Sur ce point, la doctrine sociale de l'Eglise est très explicite et considère la réforme agraire comme une exigence des plus urgentes à mettre en œuvre sans tarder: « Dans de nombreuses situations, des changements radicaux et urgents sont donc nécessaires pour redonner à l'agriculture — et aux cultivateurs — leur juste valeur comme base d'une saine économie, dans l'ensemble du développement de la communauté sociale ».(32)
A ce propos, l'appel que Jean-Paul II a lancé à Oaxaca, au Mexique, aux gouvernants et aux grands propriétaires terriens, est particulièrement dramatique: « Pour votre part, responsables des peuples, classes possédantes qui laissez parfois improductives les terres d'où vient le pain qui manque à tant de familles, la conscience humaine, la conscience des peuples, le cri des pauvres et surtout la voix de Dieu, la voix de l'Eglise vous répètent avec moi: il n'est pas juste, il n'est pas humain, il n'est pas chrétien de maintenir certaines situations manifestement injustes. Il faut employer de vrais moyens, des moyens efficaces au plan local, national et international dans la vaste ligne indiquée par l'encyclique Mater et Magistra. Il est clair que ceux qui peuvent plus doivent y collaborer davantage ».(33)

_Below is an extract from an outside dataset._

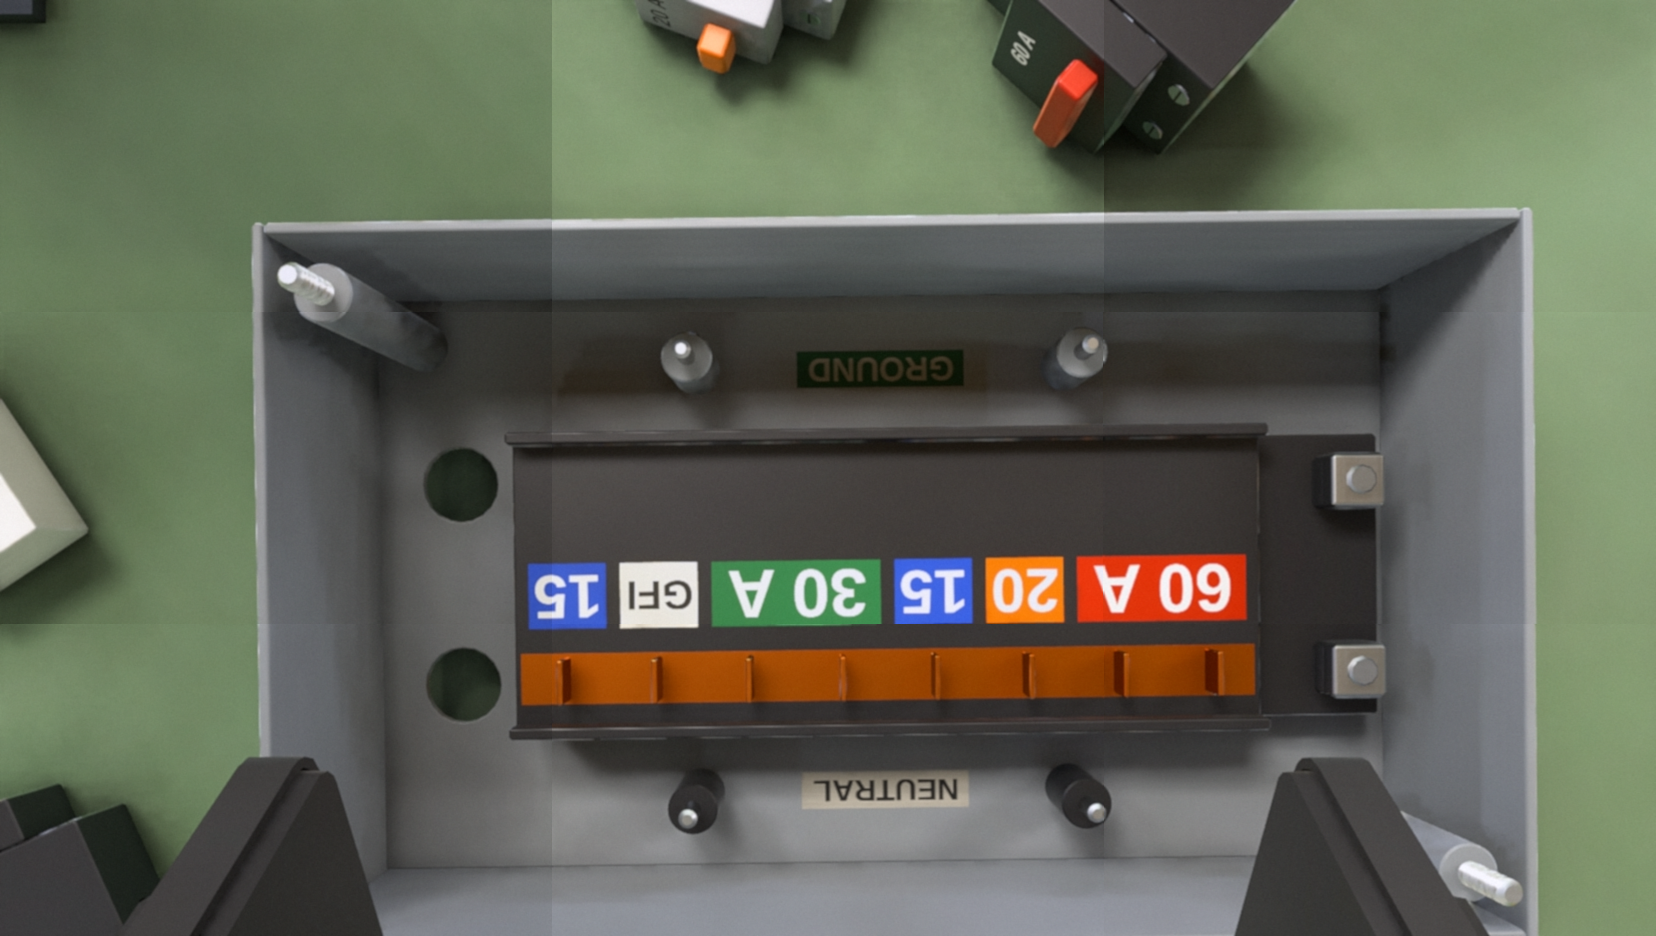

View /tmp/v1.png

36. La doctrine sociale affirme à plusieurs reprises qu'il faut garantir la meilleure mise en valeur des potentialités de la productivité agricole dans les régions où un important pourcentage de la population se consacre aux travaux des champs et en dépend. Dans le cas de domaines insuffisamment cultivés, elle justifie, après une indemnisation convenable des propriétaires,(34) l'expropriation de la terre pour la remettre à ceux qui en sont privés ou qui en possèdent d'une manière trop limitée.(35)
Il est toutefois bon de souligner que, selon la doctrine sociale, une réforme agraire ne doit pas se limiter à la seule répartition des titres de propriété entre les attributaires.
L'expropriation des terres et leur distribution ne constituent que l'un des aspects, et non le plus complexe, d'une politique équitable et efficace de réforme agraire.(36)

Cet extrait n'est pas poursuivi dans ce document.